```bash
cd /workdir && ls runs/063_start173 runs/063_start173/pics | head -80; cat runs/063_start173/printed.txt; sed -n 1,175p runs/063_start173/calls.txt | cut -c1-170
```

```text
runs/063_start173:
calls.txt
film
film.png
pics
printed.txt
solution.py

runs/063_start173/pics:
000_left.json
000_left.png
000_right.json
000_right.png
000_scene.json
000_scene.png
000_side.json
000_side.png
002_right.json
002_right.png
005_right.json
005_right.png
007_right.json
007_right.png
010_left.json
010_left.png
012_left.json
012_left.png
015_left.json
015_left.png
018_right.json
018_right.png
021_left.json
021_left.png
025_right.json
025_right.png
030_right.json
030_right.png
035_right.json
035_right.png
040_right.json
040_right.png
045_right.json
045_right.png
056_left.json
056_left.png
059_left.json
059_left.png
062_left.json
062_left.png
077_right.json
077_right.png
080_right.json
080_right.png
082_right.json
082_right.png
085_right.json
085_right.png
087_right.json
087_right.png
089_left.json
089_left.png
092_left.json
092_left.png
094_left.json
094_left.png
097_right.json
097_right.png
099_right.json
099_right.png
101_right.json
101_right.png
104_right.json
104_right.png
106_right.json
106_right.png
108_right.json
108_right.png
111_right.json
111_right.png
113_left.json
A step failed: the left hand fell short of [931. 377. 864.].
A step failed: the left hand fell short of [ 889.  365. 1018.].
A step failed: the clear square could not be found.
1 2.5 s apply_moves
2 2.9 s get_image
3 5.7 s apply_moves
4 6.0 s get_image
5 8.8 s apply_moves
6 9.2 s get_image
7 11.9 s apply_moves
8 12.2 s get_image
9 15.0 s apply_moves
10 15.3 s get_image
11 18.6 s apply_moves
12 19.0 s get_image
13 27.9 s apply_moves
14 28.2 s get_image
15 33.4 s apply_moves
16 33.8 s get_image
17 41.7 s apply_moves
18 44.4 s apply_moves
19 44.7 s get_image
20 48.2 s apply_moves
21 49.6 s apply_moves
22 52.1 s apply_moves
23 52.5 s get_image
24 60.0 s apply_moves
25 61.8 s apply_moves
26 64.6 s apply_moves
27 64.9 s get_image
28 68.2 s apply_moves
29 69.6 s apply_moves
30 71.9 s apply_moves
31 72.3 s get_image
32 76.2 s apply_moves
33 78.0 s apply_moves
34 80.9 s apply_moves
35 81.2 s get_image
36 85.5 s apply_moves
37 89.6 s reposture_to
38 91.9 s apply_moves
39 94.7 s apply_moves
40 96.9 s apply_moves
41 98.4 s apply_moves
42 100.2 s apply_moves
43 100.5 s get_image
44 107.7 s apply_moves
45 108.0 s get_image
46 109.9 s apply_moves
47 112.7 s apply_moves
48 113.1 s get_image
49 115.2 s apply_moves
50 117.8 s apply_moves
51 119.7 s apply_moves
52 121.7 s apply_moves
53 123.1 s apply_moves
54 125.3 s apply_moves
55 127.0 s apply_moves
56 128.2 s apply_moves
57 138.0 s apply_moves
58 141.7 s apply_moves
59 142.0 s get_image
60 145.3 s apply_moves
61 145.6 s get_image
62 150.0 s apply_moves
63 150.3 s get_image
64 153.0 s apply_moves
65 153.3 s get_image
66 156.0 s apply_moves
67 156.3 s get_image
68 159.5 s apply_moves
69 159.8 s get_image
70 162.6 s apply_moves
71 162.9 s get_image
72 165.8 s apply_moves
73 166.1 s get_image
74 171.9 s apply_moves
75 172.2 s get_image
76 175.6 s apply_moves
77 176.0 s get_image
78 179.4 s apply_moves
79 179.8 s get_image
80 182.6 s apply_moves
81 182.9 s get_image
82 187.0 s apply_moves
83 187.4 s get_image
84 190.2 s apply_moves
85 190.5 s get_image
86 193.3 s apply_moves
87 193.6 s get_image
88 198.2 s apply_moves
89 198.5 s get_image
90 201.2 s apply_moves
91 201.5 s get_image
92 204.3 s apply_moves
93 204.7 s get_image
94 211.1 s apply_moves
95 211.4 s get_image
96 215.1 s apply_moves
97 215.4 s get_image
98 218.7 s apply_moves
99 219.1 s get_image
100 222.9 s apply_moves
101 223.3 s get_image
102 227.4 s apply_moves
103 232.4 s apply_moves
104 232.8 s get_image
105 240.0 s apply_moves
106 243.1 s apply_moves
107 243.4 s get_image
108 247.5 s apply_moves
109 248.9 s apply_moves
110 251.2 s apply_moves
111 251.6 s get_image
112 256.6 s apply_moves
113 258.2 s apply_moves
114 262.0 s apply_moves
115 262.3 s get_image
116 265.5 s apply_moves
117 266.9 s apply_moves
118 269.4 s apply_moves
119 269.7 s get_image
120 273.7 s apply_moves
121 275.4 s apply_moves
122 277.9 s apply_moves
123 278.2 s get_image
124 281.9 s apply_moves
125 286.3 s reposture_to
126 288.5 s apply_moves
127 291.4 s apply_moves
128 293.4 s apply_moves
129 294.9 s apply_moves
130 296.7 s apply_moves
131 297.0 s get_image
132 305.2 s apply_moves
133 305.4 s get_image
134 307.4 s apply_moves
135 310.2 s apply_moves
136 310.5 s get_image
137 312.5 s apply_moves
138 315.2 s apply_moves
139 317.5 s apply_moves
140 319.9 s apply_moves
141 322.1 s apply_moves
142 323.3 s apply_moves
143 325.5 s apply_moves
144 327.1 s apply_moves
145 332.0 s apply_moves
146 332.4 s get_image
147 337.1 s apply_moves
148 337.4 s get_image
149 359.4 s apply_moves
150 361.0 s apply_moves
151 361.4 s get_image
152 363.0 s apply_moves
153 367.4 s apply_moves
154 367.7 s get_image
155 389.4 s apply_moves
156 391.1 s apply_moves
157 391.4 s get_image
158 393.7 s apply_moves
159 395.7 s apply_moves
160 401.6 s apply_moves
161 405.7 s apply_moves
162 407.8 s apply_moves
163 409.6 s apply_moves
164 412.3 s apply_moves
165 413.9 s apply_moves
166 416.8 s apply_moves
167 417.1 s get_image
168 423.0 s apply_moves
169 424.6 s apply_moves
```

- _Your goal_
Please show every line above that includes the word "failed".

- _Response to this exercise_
A step failed: the left hand fell short of [931. 377. 864.].
A step failed: the left hand fell short of [ 889.  365. 1018.].
A step failed: the clear square could not be found.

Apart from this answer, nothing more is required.